Regardless how loyal an employee and how important the information contained in those many pages would be, it’s best to be able to consult it online. Even a new hire only needs to go through all that information once, upon employment and if later they need to brush up on something, there were probably modifications made in the meantime so they would resort to asking somebody or printing out a new heavy manual.

But apart from this, since no instruction collection has ever been quite a page-turner, most people will probably not read all of it anyway. In my starting days as a trainer I used to give out quite extensive hand-outs and most often they were either left on the training room tables or taken home by trainees only to be forgotten on the bus to work the next day.

Moving all that to digital format has ensured that all trainees had all the information available at all times without having to remember to carry anything but their own phone around. And the new generation has no trouble holding on to that every waking hour.

Small morsels are easier swallowed

There’s an anecdote about how on a very cold winter day the only parishioner to show up for Sunday mass was a horse breeder who had come from rather far away in spite of the harsh weather conditions. The pastor greeted him and went about his normal business, preaching for about an hour and a half even if there was but one person in attendance. At the end, the horse breeder asked the pastor why he had insisted on going through with the entire sermon. “Well” the pastor said “it is my duty. If at dusk only one of your horses would return to the barn, wouldn’t you feed it?” “Yes.” He horse breeder replied “but I wouldn’t make it eat the hay I had prepared for the entire drove.”

This stands true for corporate manuals. Usually, one needs only one piece of information at a time and in this day and age, lack of a search button is a deal breaker.

Before everything went digital, the reason why encyclopedias were so popular was because they were alphabetized and one could easily find the exact piece of information they were looking for. You didn’t have to go through all thirty volumes to find out what the capital of Venezuela is.

Digitalizing work-related information allows employees to find the answers they need at their own leisure and when they are needed without having to go through a lot of stuff that is unimportant to them at that point.

A picture is worth a thousand words

Especially when we are talking about specific, technical instructions, words are not really the best means of conveying knowledge. If somebody needs to operate a piece of machinery, it’s a lot easier to show them how to do it in a video or 3D animation than describing the whole process in minute detail. Take the IKEA furniture for example. It comes with very specific printed instructions yet even the most skilled handymen around find it is a pain to put together.

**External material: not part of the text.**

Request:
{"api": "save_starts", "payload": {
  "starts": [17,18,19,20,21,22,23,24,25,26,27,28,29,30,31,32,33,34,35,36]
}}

Indeed a picture is worth a thousand words and you can print quite a lot of them on paper. Yet using the latest technology to allow the user to actually see how something is done, to be able to explore all angles and perhaps even take a swing at doing it himself in a controlled, safe environment will prove a lot more efficient.

Immersive learning has been gaining a lot of terrain lately and it definitely cannot be done with the use of a printed hand-out and a number two pencil.

All in all

In a time when corporate social responsibility is as important to an organization’s image as the quality of the products and services it provides, it is unwise and counter intuitive to stick to a paper-based information transfer.

Saving our forests one mobile device at a time is the green way to go.